How these results justified Gilmartin's "personal performance" bonus boggles the mind. Rather, the Merck CEO seems to be yet another example of how health care leaders remain insulated from the consequences of their actions. Per the USA Today article, "directors remain largely beholden to management when it comes to compensation. The era of CEO pay packages befitting royalty still reigns." The article quoted an expert on CEO compensation, "most directors are in the ostrich crowd, sticking their heads in the sand and doing what they've always done."
The accompanying table shows the compensation of the CEOs of some of the largest companies in the US, including some other health care CEOs whose pay only seems to go up, regardless of how they perform. But the Vioxx calamity should warn us what to expect if health care leaders remain unaccountable.
Princess Health and  After Vioxx Withdrawal, How Did the Merck CEO Get a "Performance" Bonus?.Princessiccia

Princess Health and After Vioxx Withdrawal, How Did the Merck CEO Get a "Performance" Bonus?.Princessiccia

USA Today has an article (with accompanying data table) about the resurgence of stratospheric pay for corporate CEOs. For example, Ray Gilmartin, CEO of Merck, most recently received a salary of US $1.6 million, plus a $1.4 million bonus, and stock options worth $19.2 million. Also, he exercised other stock options, gaining a further $34.8 million. Gilmartin's got the bonus because he met his "personal performance objectives."
However, USA Today noted that Merck's stock price fell 30% last year after it withdrew Vioxx because of its risk of severe cardiovascular adverse events. The withdrawal of Vioxx gained sufficient notoreity to be easily called a debacle. Furthermore, as has been extensively documented (for example, see these "Perspectives" from the New England Journal of Medicine, FitzGerald GA. Coxibs and cardiovascular disease; Topol EJ. Failing the public health - Rofecoxib, Merck and the FDA; and Psaty BM, Furberg CD. Cox-2 inhibitors - lessons in drug safety.), Merck marketed Vioxx extensively as a general purpose pain reliever even though there was no data it was better than conventional non-steroidal anti-inflammatory drugs like aspirin and ibuprofen. (It did have the advantage of causing fewer severe gastro-intestinal adverse effects for at risk patients.) Furthermore, although Merck had data suggesting Vioxx's cardiovascular adverse effects for years, it consistently minimized them to physicians and the public.

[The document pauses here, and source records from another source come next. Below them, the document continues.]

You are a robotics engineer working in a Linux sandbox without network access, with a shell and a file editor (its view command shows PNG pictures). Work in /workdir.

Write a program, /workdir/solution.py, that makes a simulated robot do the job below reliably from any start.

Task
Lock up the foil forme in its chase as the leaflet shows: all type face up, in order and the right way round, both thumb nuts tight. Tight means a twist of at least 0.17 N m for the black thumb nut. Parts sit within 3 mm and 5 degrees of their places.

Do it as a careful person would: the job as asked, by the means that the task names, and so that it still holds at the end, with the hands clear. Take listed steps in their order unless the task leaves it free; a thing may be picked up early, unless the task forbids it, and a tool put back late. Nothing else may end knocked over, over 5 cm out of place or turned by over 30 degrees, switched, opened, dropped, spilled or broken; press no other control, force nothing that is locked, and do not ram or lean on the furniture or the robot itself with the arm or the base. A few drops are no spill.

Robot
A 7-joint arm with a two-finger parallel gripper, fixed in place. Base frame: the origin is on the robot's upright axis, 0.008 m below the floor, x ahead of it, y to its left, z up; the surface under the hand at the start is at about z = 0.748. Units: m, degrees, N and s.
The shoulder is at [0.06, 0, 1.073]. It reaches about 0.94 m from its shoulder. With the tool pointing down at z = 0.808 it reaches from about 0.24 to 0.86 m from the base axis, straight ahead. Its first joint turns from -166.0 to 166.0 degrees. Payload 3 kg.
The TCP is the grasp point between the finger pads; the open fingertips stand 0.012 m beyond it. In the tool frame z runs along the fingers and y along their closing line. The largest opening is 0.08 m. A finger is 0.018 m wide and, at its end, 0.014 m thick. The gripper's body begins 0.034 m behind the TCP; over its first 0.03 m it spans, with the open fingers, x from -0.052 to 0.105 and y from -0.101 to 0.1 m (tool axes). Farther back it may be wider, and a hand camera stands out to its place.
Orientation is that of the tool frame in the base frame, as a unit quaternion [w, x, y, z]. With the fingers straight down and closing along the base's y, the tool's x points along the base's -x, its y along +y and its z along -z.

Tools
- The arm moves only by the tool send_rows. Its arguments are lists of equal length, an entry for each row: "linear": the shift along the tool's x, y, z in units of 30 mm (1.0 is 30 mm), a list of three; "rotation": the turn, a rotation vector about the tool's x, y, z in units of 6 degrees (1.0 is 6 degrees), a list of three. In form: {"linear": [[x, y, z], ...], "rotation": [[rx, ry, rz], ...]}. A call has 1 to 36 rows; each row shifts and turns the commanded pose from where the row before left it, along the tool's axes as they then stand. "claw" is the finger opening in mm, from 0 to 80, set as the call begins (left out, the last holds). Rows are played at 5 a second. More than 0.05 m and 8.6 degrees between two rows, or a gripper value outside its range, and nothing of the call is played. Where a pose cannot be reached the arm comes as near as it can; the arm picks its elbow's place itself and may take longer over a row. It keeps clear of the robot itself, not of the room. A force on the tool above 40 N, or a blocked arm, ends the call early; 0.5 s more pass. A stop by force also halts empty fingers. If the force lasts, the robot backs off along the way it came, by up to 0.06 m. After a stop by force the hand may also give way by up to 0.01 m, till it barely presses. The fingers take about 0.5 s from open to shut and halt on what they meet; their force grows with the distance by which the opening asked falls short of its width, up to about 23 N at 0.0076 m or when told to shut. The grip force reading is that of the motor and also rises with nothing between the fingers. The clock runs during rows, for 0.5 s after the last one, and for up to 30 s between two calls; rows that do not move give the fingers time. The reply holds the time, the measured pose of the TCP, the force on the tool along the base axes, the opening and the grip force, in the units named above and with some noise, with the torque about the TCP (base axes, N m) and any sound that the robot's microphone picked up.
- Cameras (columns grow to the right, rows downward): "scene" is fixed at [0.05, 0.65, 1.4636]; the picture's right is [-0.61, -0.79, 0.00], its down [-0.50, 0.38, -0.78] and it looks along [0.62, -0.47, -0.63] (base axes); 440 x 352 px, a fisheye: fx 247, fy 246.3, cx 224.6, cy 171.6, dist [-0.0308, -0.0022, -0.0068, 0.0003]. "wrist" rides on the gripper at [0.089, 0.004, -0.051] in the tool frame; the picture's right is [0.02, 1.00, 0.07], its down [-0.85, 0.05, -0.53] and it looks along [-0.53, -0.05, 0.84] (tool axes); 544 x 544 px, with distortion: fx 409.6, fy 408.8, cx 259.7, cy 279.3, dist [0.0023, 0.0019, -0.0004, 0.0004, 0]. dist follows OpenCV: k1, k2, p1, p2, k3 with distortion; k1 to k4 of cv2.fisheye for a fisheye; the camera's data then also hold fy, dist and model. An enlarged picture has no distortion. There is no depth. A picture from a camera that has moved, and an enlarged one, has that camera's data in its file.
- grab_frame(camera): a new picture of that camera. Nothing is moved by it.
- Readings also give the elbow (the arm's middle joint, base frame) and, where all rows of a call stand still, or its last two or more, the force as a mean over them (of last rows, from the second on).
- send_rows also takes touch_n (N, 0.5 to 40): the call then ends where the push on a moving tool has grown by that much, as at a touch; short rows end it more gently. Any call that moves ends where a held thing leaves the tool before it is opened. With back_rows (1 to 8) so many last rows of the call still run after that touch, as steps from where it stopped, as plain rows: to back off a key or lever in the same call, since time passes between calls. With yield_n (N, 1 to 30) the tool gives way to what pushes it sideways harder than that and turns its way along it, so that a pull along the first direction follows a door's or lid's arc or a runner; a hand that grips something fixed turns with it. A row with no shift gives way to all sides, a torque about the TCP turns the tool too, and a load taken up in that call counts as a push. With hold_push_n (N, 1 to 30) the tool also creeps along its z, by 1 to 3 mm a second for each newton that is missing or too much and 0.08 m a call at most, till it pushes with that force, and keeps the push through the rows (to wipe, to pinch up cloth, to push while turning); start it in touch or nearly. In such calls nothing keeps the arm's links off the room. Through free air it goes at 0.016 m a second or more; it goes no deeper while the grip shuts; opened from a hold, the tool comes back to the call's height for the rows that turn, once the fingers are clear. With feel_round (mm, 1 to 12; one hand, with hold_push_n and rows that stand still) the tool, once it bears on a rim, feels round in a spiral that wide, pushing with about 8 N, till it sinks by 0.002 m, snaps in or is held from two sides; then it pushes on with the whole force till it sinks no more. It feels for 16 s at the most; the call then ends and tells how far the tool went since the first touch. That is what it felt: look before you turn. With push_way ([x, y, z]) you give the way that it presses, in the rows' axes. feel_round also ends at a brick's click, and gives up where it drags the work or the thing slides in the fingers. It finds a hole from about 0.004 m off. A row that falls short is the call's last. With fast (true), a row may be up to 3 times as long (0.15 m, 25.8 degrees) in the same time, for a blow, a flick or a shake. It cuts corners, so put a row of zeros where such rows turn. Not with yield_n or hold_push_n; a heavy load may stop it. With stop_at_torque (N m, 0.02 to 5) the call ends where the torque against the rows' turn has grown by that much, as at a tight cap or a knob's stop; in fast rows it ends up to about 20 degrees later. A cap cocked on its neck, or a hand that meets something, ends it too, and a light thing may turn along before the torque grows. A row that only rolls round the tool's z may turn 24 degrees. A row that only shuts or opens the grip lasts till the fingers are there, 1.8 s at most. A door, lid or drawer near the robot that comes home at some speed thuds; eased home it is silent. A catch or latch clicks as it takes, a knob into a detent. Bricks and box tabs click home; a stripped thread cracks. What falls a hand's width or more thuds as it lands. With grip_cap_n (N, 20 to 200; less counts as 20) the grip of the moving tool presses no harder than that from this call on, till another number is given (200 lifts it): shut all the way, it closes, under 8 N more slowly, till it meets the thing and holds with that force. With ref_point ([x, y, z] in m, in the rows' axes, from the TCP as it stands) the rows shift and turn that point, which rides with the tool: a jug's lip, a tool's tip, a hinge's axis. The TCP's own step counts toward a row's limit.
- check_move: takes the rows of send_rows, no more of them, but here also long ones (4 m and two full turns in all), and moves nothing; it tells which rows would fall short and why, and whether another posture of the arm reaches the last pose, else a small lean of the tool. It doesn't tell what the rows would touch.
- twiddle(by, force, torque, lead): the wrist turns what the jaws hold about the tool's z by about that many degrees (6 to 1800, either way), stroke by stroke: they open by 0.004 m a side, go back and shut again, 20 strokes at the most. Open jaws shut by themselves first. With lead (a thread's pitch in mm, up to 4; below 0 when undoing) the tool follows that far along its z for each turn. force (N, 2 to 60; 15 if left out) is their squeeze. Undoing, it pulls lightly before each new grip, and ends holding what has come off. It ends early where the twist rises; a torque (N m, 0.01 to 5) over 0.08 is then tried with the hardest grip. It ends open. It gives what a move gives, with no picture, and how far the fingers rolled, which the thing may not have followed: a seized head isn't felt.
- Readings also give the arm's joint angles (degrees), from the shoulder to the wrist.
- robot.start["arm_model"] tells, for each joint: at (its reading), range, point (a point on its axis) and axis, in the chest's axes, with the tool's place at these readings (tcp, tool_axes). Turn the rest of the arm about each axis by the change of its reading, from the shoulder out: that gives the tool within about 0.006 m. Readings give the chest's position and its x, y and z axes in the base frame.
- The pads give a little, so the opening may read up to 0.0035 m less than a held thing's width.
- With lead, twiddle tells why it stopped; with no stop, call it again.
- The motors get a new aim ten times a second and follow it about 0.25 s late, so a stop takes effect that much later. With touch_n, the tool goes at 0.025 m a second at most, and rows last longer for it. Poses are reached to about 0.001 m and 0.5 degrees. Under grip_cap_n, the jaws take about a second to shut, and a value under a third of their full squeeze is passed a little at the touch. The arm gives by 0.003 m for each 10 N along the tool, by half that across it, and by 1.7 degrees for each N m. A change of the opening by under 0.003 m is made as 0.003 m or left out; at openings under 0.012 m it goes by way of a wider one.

Merck's degree of culpability for the over-use and then withdrawal of Vioxx will be argued for a long time. But it is easy to argue, as Psaty and Furberg did, that "physicians are dismayed, pharmaceutical companies are embarrassed and financially threatened, and patients are injured."
How these results justified Gilmartin's "personal performance" bonus boggles the mind. Rather, the Merck CEO seems to be yet another example of how health care leaders remain insulated from the consequences of their actions. Per the USA Today article, "directors remain largely beholden to management when it comes to compensation. The era of CEO pay packages befitting royalty still reigns." The article quoted an expert on CEO compensation, "most directors are in the ostrich crowd, sticking their heads in the sand and doing what they've always done."
The accompanying table shows the compensation of the CEOs of some of the largest companies in the US, including some other health care CEOs whose pay only seems to go up, regardless of how they perform. But the Vioxx calamity should warn us what to expect if health care leaders remain unaccountable.